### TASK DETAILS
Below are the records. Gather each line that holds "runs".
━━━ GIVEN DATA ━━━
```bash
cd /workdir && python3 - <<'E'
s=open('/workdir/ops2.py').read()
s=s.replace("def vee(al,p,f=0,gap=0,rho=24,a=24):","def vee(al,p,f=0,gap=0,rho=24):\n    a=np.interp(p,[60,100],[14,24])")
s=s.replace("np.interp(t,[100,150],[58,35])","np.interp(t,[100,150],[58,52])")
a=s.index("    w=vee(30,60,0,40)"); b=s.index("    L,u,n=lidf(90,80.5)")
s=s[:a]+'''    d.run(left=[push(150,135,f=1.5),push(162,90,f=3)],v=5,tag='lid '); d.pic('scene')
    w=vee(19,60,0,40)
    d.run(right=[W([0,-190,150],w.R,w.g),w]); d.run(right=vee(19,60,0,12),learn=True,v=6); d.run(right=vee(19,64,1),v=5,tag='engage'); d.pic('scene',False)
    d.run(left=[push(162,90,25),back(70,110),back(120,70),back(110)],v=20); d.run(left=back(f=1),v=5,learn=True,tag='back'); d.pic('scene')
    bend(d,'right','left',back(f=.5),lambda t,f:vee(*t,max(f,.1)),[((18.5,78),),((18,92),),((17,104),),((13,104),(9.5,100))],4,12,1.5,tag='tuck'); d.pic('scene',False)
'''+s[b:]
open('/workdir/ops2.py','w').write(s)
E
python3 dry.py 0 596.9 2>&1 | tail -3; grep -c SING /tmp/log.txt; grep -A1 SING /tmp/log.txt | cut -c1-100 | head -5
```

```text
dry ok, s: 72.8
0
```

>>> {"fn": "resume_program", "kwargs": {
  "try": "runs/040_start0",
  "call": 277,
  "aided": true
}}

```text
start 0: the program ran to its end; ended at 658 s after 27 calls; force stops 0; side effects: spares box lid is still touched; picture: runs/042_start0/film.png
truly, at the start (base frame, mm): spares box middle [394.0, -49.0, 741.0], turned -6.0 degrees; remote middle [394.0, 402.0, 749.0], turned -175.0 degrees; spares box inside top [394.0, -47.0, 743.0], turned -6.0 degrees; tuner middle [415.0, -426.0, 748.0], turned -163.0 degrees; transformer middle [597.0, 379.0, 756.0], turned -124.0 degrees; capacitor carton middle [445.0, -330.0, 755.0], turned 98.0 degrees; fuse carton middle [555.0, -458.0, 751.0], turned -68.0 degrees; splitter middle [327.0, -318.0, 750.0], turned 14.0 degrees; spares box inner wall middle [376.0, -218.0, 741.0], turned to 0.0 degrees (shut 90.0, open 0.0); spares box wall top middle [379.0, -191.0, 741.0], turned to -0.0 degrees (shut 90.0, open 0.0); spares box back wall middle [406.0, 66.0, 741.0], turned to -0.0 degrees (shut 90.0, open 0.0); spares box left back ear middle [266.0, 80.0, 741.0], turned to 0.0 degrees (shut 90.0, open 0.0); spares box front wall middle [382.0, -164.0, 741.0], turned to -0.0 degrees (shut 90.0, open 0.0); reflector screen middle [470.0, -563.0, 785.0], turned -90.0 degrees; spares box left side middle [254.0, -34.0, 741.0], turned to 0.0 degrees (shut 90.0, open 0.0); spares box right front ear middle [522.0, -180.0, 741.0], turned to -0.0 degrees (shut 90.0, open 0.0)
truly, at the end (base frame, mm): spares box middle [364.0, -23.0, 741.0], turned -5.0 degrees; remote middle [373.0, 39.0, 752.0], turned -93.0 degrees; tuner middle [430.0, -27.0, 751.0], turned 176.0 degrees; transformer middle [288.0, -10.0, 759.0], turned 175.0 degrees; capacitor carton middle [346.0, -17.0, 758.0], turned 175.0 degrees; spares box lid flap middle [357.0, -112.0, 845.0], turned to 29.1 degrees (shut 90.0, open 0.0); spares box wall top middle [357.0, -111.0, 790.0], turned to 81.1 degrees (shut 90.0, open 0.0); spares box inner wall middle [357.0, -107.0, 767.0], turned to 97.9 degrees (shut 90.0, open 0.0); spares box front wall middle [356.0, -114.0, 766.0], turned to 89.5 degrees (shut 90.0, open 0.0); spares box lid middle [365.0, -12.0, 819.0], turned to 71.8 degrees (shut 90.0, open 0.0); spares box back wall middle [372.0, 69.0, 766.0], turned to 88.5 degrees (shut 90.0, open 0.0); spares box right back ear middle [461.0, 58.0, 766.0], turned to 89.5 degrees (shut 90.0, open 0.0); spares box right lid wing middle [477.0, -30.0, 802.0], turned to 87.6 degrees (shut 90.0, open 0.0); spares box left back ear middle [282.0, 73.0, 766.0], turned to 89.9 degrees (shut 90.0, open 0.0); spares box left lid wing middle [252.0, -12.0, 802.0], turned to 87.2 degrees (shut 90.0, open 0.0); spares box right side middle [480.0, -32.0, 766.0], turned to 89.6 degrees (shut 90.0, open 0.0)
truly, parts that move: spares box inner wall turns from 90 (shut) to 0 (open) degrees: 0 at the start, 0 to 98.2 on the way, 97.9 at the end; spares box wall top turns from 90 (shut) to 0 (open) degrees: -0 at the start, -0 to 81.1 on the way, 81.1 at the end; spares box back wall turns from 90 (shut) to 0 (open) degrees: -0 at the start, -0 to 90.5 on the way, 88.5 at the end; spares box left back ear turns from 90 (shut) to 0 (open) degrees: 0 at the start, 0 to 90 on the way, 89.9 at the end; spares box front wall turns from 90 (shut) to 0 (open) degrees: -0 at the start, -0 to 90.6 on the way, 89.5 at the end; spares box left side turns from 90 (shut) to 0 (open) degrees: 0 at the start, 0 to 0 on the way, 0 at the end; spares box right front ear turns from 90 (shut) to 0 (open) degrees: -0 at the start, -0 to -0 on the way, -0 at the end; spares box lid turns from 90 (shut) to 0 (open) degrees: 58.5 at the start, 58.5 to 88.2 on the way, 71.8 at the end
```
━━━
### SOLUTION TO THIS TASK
  "try": "runs/040_start0",
start 0: the program ran to its end; ended at 658 s after 27 calls; force stops 0; side effects: spares box lid is still touched; picture: runs/042_start0/film.png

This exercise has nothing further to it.